The first instalment in our new blog series, “Chatbots that don’t suck”. In this post, our team looks at indicators of a smart chatbot that tend to show up—or go missing—during the first month after deployment.

Do us a favor: open Google and type in “chatbots suck”. If those search results are any indication, value still lags far behind the hype for this popular technology. Still, the potential for successful, high-value chatbot deployments is there, as are the use cases.

In the spirit of finding examples of chatbots that don’t suck, and explaining why, we’ve pulled our experts together for a new blog series. Welcome to the first edition of “Chatbots that don’t suck” where our team of experts will take you behind the scenes on some of our chatbot deployments for some of the largest organisations in Australia, with the busiest contact centres.

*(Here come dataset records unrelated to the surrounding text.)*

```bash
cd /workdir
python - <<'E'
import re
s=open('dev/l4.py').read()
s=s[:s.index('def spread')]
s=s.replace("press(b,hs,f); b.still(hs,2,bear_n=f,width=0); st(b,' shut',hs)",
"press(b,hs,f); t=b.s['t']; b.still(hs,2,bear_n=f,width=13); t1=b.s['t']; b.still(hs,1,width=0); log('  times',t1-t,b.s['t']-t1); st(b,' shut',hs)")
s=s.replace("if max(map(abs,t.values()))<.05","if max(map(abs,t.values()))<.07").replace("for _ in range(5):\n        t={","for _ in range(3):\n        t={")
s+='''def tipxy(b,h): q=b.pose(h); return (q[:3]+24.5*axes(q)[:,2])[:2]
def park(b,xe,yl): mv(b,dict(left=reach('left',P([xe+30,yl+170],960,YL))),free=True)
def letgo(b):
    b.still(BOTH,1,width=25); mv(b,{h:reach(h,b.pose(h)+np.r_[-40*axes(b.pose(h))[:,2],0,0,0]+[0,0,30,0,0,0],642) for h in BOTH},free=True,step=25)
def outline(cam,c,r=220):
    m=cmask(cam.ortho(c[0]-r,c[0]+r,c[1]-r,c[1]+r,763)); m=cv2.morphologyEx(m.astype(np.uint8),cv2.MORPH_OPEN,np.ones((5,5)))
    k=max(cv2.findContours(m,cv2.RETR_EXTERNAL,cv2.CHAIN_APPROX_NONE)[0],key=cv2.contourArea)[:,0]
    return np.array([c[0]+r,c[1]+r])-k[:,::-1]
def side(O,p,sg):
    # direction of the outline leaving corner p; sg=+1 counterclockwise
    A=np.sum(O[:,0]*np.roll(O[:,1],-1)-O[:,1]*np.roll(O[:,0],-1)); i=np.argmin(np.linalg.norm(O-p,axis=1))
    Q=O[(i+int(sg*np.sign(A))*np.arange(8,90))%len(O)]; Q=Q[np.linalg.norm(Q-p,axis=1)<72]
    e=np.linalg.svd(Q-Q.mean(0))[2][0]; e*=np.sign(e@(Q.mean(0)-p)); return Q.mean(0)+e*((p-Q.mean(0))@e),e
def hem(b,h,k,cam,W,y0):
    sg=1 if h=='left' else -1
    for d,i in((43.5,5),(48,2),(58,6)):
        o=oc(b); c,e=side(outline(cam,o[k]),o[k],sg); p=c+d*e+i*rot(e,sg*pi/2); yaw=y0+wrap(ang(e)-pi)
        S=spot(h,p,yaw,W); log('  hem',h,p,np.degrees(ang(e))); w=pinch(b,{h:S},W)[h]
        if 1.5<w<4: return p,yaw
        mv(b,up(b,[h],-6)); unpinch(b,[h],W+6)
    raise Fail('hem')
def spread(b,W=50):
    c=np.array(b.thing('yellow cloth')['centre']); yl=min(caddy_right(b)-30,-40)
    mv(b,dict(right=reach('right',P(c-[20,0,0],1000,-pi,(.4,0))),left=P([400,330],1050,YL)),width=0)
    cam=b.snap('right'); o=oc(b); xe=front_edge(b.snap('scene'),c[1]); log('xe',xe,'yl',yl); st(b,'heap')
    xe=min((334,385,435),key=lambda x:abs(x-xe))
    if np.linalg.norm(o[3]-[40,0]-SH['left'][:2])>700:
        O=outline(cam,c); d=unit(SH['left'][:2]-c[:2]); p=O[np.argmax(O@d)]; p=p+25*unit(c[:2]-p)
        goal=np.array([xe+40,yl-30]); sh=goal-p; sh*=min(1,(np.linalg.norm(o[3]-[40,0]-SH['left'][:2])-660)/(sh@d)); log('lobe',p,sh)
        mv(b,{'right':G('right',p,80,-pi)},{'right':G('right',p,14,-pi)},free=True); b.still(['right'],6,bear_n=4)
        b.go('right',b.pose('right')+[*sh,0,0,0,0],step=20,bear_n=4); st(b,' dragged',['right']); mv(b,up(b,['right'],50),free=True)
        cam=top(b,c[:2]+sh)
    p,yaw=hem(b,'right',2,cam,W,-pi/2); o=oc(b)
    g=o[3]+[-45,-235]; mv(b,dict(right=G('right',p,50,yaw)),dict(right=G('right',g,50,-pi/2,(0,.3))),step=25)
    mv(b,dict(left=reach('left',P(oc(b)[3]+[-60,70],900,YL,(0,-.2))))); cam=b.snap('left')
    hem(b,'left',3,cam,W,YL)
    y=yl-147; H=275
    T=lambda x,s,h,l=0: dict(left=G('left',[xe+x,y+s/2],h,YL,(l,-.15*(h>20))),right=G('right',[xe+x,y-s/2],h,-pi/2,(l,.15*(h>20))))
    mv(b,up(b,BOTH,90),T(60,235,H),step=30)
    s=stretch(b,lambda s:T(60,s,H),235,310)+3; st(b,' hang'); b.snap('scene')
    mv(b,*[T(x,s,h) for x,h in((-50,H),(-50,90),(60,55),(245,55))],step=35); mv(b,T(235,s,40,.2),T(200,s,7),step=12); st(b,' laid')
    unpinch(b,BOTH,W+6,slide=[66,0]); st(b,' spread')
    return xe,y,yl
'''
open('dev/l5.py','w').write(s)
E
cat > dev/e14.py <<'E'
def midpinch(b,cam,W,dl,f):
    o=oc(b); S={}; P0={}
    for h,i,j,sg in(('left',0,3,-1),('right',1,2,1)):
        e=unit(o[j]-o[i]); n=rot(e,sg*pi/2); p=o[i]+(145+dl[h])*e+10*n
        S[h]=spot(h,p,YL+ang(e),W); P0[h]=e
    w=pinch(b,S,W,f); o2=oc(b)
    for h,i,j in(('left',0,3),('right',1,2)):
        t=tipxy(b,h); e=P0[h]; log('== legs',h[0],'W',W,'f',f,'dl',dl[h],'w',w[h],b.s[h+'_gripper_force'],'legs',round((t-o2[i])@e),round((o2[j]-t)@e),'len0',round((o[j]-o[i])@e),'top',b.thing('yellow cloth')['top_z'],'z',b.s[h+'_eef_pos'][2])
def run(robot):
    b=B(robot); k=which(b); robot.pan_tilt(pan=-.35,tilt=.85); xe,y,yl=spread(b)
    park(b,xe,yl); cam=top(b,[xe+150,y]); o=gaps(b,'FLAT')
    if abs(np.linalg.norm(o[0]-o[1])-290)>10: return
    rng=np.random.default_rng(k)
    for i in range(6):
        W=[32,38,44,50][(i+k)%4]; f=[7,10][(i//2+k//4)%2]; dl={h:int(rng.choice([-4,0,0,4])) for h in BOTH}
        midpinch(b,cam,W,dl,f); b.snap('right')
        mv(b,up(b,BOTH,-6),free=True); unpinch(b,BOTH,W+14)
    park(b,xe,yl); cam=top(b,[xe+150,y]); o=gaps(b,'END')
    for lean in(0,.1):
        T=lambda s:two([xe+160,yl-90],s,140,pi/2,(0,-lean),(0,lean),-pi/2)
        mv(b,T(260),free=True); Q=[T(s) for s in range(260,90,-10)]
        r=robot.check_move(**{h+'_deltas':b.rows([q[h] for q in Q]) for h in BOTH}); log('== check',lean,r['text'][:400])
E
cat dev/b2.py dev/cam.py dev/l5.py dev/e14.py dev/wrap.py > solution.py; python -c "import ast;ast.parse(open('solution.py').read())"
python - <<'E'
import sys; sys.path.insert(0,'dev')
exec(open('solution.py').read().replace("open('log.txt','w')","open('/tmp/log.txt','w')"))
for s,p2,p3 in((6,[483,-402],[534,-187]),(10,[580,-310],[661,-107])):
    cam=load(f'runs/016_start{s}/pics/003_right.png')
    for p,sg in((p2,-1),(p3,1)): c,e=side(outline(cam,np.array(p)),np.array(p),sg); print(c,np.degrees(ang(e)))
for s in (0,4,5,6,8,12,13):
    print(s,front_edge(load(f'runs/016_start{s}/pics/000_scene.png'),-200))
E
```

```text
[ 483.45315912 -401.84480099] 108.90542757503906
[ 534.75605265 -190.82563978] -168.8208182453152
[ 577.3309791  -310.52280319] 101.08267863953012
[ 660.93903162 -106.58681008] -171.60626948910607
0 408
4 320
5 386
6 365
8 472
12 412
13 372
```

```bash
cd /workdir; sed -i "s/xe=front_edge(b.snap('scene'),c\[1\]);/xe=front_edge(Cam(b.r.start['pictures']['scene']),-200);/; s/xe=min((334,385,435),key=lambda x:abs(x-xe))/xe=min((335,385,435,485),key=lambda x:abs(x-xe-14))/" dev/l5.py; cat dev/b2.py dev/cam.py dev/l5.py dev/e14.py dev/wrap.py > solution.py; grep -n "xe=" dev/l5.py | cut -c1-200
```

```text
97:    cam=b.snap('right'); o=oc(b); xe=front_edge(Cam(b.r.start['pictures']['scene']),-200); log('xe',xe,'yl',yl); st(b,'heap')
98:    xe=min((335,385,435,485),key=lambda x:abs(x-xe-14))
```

The client: The Department for Education for South Australia

The Department for Education provides a range of integrated education, training, health and child development services to benefit children and young people in South Australia. One of the key roles of the department is to register, on-board and employ the thousands of teachers that work in the state’s schools.

The challenge: Lots and lots of “low-touch” questions  

With more than 800 public schools and preschools in South Australia, the recruitment process is a big undertaking. Each year, thousands of applicants flood the system with clicks, uploads, and—of course—questions. For example:

  • “How do I become a registered teacher?”
  • “When can I apply?”
  • “When do applications close?”
  • “Where do I find this form?”
  • “Where is my application up to?”

The same simple questions, over and over and over again. What’s more, teachers constantly contact the Department with the same questions. Anecdotally, we’ve come across entire Facebook groups dedicated to supporting other teachers navigating the process. 

To their credit, the Department for Education acknowledges this high-volume scenario and they’ve taken steps to streamline the process—to create an improved process for teachers and to maximise the productivity of the internal team fielding the enquiries.

The team decided to identify a vendor capable of adding another channel for communication. So we built Andie the AI-powered chatbot, who now serves as an extension of the Department for Education’s internal support team. 

We could spend all day talking about Andie, but instead we thought we’d share a lesson from her development.

DfE chatbot Andie on a laptop
DfE chatbot Andie on a mobile

The lesson: A chatbot’s first month tells you all you need to know

There are two ways to build software: 

  1. Slow, comprehensively and exhaustively. 
  2. Quick and agile. 

We’re big believers in number two. That means developing a viable chatbot prototype in a short time frame. Basically, we want to deliver a proof of concept in a matter of weeks. Or, in SA Health Zoe’s case, six days. 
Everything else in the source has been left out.